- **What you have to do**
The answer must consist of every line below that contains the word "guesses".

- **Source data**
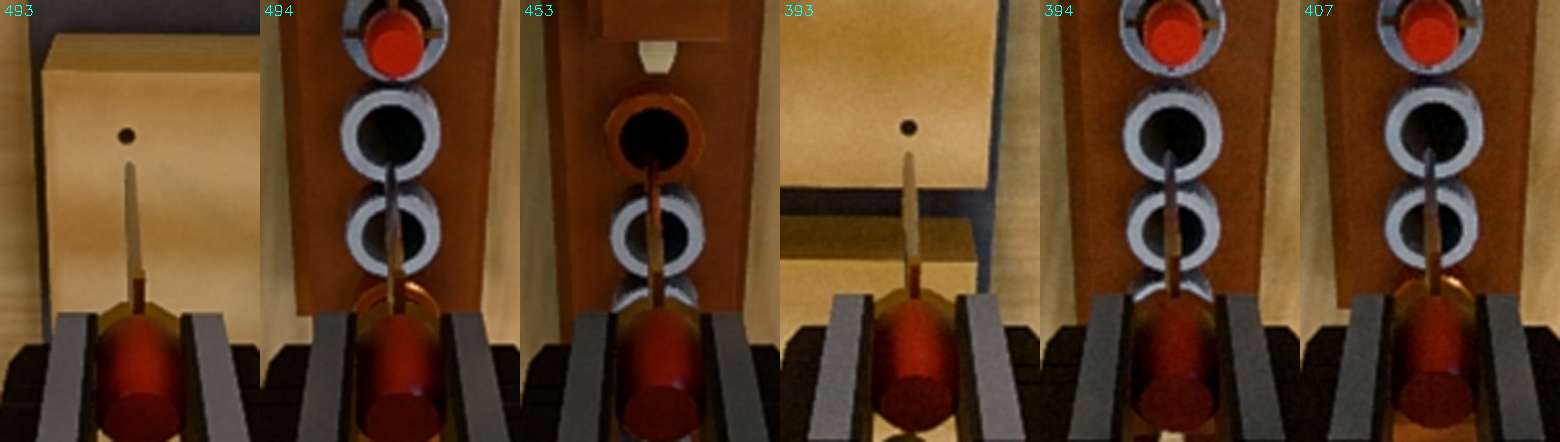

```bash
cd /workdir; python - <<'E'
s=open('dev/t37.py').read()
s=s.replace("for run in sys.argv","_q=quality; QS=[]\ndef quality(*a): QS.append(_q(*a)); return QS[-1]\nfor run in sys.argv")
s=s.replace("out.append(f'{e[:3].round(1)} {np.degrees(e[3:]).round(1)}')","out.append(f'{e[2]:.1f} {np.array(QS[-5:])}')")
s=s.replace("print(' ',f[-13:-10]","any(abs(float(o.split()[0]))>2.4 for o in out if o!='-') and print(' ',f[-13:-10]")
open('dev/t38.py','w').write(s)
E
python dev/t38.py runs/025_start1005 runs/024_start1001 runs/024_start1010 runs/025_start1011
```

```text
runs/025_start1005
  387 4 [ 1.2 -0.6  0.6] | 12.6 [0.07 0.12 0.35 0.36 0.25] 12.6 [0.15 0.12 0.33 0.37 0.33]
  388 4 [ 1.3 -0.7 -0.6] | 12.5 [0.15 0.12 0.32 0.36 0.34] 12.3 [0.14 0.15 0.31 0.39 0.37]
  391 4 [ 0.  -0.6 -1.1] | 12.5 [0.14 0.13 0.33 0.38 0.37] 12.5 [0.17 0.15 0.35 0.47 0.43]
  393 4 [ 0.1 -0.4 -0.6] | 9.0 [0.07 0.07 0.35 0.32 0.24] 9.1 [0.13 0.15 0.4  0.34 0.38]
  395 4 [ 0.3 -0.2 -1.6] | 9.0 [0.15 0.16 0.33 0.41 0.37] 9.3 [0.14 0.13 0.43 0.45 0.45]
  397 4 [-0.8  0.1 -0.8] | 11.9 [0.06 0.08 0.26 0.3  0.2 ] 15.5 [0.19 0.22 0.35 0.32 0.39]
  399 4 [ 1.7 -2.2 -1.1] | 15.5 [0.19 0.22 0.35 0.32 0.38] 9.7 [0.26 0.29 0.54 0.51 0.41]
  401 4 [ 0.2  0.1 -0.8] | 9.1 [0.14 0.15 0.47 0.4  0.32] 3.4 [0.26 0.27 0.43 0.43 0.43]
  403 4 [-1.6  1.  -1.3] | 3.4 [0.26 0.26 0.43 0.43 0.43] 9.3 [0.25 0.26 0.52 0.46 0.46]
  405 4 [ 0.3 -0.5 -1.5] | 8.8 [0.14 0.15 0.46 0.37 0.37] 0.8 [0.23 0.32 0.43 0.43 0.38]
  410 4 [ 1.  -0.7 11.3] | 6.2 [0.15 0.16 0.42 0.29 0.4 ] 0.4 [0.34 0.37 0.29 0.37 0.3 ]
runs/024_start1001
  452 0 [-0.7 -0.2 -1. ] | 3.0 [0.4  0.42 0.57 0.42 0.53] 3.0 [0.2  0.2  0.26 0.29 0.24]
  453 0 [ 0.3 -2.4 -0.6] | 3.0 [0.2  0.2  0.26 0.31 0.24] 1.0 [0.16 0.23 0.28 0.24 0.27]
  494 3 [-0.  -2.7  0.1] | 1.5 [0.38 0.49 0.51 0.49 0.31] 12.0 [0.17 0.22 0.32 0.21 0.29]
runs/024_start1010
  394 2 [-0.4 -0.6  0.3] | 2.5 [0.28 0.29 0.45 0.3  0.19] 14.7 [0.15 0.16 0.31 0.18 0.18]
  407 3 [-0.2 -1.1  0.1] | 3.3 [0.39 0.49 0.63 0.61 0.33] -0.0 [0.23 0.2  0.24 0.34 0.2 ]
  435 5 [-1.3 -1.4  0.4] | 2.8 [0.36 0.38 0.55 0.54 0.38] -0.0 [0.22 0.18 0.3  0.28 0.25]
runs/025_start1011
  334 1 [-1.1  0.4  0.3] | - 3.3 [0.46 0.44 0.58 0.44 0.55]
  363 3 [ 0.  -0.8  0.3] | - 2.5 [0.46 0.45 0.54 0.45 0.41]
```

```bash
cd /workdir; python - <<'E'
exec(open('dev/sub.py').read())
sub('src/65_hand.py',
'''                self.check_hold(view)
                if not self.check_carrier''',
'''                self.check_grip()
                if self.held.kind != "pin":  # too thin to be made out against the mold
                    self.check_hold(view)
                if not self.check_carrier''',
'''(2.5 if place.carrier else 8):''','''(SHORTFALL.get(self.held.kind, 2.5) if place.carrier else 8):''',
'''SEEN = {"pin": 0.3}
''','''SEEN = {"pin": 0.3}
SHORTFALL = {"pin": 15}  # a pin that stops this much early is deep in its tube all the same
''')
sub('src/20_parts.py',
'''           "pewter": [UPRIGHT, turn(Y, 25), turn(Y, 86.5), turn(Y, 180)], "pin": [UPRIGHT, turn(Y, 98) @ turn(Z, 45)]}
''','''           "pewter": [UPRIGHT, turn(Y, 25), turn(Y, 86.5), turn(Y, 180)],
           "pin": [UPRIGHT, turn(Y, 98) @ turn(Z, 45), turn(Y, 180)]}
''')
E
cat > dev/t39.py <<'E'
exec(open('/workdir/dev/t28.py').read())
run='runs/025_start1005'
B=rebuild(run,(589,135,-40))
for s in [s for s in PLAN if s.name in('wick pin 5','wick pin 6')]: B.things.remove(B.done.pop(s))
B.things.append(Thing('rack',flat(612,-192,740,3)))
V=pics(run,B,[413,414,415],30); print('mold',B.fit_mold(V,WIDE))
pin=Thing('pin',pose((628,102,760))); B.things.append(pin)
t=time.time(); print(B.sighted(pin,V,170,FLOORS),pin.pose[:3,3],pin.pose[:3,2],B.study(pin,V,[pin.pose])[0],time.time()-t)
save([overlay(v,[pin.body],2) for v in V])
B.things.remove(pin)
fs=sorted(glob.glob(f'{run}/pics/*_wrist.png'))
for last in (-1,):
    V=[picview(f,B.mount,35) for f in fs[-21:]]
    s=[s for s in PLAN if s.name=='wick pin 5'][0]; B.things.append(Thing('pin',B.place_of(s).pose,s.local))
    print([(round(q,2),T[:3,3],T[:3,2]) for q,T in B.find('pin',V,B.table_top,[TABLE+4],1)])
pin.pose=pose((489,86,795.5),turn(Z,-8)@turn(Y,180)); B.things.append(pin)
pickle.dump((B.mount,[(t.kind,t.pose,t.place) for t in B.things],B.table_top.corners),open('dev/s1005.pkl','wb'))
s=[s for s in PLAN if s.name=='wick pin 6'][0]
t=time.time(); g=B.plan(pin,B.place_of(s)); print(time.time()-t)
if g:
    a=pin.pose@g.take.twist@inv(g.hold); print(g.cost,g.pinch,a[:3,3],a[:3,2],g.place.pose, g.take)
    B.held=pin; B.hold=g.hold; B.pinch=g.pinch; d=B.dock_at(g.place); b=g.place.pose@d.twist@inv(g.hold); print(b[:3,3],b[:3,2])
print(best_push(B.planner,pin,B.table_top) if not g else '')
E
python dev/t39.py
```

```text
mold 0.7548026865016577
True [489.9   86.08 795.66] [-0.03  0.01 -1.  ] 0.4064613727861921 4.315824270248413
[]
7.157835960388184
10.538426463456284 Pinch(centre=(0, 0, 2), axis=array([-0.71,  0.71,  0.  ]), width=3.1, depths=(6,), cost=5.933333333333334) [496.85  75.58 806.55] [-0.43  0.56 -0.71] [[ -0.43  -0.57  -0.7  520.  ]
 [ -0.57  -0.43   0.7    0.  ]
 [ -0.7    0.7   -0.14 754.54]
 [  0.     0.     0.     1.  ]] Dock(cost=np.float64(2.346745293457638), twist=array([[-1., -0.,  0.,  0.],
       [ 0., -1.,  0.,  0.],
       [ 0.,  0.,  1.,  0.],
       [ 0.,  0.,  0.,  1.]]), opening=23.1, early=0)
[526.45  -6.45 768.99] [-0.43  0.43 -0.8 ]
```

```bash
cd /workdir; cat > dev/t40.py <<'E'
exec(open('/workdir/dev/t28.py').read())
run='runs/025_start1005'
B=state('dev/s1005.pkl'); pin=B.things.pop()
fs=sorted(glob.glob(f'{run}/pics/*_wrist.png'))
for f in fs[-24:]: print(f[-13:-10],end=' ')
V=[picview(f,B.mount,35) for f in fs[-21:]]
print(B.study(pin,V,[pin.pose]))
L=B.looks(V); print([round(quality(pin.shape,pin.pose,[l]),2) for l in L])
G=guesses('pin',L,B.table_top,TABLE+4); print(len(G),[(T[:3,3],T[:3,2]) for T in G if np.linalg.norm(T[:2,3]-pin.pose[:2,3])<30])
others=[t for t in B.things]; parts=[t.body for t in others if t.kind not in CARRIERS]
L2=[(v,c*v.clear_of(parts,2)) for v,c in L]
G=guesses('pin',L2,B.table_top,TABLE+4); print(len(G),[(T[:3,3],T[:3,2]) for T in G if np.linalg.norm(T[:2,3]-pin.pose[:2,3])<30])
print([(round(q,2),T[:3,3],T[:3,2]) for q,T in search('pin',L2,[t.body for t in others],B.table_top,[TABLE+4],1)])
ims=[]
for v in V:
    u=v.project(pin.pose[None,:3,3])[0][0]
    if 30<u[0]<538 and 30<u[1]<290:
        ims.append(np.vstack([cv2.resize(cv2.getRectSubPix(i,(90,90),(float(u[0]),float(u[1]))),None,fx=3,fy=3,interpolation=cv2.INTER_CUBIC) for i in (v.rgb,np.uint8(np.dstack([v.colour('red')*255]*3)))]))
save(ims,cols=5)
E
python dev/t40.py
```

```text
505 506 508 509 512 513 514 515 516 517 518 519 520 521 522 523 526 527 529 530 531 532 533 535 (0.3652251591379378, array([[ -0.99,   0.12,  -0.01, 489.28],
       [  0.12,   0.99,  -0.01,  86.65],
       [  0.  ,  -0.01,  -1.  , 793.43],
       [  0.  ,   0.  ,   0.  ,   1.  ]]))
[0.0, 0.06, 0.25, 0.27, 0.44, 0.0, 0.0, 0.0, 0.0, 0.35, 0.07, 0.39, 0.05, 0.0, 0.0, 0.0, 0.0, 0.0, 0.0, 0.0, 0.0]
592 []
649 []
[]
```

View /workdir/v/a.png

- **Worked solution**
G=guesses('pin',L,B.table_top,TABLE+4); print(len(G),[(T[:3,3],T[:3,2]) for T in G if np.linalg.norm(T[:2,3]-pin.pose[:2,3])<30])
G=guesses('pin',L2,B.table_top,TABLE+4); print(len(G),[(T[:3,3],T[:3,2]) for T in G if np.linalg.norm(T[:2,3]-pin.pose[:2,3])<30])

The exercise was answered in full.